Chemical engineering research and education are about to be transformed by a small but mighty innovation called a microfluidic chip. Assistant professor of chemical engineering Dr. Orlin Velev and doctoral students Brian Prevo and Ketan Bhatt have co-invented a new microfluidic device that will replace the old beaker-and-test-tube approach to studying chemical reactions with a microscopic factory for synthesizing or separating individual molecules.

“The problem with the state of the art in micro screening devices [also called microarrays] is that cells and suspensions won’t easily flow through the tiny channels on the chips,” explains Velev.

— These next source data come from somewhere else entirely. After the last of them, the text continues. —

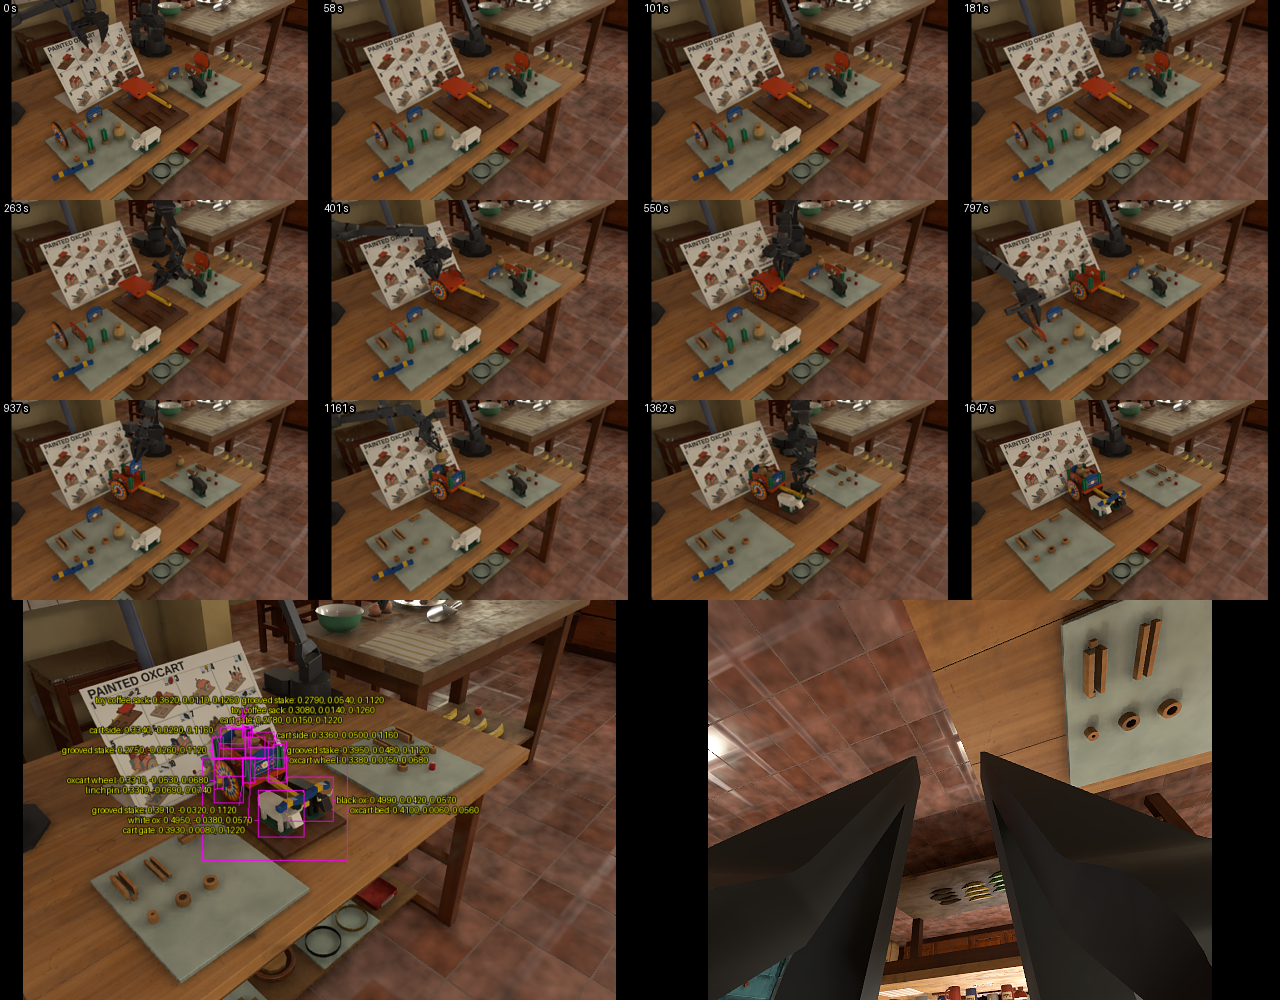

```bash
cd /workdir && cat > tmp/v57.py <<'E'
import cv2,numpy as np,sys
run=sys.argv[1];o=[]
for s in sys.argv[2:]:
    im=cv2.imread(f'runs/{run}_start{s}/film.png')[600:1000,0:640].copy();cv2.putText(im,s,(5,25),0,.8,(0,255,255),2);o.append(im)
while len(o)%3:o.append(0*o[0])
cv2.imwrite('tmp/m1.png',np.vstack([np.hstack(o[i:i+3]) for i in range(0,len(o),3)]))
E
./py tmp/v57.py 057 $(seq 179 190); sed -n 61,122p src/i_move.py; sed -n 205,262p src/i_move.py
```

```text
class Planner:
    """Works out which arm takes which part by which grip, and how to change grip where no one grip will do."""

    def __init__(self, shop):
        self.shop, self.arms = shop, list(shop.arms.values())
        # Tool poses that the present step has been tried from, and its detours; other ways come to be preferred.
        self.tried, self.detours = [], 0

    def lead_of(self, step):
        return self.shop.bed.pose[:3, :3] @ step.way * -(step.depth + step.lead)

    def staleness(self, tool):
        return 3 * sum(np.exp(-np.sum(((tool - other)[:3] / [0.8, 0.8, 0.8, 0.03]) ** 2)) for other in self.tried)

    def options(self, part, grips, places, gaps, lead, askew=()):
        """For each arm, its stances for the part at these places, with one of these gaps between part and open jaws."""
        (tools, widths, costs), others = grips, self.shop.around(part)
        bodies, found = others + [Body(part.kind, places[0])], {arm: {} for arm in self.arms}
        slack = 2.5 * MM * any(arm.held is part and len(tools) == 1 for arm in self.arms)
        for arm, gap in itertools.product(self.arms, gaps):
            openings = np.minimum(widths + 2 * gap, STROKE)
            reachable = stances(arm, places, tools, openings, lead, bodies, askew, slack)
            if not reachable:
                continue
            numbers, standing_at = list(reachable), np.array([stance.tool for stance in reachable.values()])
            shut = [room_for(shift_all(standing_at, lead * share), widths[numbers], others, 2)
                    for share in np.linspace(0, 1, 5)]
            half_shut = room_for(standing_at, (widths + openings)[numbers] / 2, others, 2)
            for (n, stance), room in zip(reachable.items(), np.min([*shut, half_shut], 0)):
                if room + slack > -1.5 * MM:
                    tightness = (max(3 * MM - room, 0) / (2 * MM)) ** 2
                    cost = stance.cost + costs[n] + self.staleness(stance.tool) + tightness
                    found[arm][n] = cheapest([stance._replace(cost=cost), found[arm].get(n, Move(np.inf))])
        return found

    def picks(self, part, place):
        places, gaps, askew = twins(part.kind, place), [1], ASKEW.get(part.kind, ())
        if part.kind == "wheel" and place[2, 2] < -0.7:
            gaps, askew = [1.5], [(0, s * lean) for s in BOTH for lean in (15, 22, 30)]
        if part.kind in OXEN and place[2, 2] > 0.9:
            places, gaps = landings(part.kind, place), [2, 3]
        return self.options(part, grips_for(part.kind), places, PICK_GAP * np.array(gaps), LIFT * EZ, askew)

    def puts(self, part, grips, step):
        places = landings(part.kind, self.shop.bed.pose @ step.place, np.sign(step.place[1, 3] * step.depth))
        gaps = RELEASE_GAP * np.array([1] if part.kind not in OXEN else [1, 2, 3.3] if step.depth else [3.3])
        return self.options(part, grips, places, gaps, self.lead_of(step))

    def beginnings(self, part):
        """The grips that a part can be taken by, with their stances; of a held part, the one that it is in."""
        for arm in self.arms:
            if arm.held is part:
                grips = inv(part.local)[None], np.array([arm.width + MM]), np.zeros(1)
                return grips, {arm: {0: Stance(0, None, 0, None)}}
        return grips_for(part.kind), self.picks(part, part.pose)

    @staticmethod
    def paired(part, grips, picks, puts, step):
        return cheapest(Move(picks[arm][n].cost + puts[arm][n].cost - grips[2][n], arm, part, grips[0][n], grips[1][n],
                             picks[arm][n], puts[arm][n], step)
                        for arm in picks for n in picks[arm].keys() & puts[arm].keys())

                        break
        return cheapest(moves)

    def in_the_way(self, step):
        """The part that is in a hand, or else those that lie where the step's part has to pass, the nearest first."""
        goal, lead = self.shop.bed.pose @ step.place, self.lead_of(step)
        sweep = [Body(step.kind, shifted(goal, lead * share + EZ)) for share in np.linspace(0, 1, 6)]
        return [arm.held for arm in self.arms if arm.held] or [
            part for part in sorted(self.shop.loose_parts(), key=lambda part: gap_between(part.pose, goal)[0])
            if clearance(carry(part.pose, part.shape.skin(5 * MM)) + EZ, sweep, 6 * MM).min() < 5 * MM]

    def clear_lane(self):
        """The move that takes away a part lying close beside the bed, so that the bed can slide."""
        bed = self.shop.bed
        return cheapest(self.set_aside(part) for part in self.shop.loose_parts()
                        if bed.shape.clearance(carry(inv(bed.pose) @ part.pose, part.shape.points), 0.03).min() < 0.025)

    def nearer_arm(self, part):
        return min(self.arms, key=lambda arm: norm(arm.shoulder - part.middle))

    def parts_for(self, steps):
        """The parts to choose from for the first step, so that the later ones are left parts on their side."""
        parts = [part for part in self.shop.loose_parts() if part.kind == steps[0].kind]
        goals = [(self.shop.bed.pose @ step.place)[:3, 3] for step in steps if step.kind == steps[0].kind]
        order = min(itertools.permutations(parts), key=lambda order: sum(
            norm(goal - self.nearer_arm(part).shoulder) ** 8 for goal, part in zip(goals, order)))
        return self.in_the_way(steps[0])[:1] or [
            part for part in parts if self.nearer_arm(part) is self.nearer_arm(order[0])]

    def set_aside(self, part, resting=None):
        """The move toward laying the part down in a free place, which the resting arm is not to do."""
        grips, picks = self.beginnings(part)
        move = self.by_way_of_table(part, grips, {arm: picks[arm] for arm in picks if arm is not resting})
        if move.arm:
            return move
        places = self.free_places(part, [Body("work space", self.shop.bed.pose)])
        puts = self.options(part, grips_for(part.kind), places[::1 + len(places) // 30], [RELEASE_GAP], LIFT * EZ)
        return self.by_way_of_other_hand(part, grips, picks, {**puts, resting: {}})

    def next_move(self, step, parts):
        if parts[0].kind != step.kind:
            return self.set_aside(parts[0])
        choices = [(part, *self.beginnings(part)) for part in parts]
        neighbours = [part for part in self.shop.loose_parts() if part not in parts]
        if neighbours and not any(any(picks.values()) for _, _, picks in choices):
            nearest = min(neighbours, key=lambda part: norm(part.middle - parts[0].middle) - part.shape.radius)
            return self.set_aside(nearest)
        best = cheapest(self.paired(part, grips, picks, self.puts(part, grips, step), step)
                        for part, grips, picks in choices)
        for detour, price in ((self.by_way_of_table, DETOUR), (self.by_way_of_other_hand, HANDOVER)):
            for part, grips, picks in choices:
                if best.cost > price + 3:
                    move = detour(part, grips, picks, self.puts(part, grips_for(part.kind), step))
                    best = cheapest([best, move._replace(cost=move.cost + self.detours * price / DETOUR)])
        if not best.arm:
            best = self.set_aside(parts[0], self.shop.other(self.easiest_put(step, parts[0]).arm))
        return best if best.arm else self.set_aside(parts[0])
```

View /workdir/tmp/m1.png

The uniqueness of the chip developed by Velev, Prevo, and Bhatt is that electrical pulses are used to “hover” droplets through the liquid (see illustration), separating or combining them at intersections, sorting them, encapsulating them, or even synthesizing novel materials inside them. Using this new technology, biomedical students and researchers will be able to put a small amount of toxin, blood, or other substance into a single fluid microdroplet and move it around, mixing, analyzing, or separating it electronically.

Reducing handling and storage of large amounts of toxins or contaminants in laboratories could be a boon to both universities and the biomedical industry. Scaling down to the micro and nano levels would have broad cost, space and labor implications—not to mention safety advantages.

Having joined NC State just two years ago, Velev is the paradigm of the young faculty superachiever. He has attracted $780,000 in research funding, prestigious faculty awards, and top doctoral students, also writing several publications and receiving a provisional patent. Velev’s work has already been cited over 1200 times in publications by other authors. “I’m just getting started,” he says humbly. “So I have to work hard now.”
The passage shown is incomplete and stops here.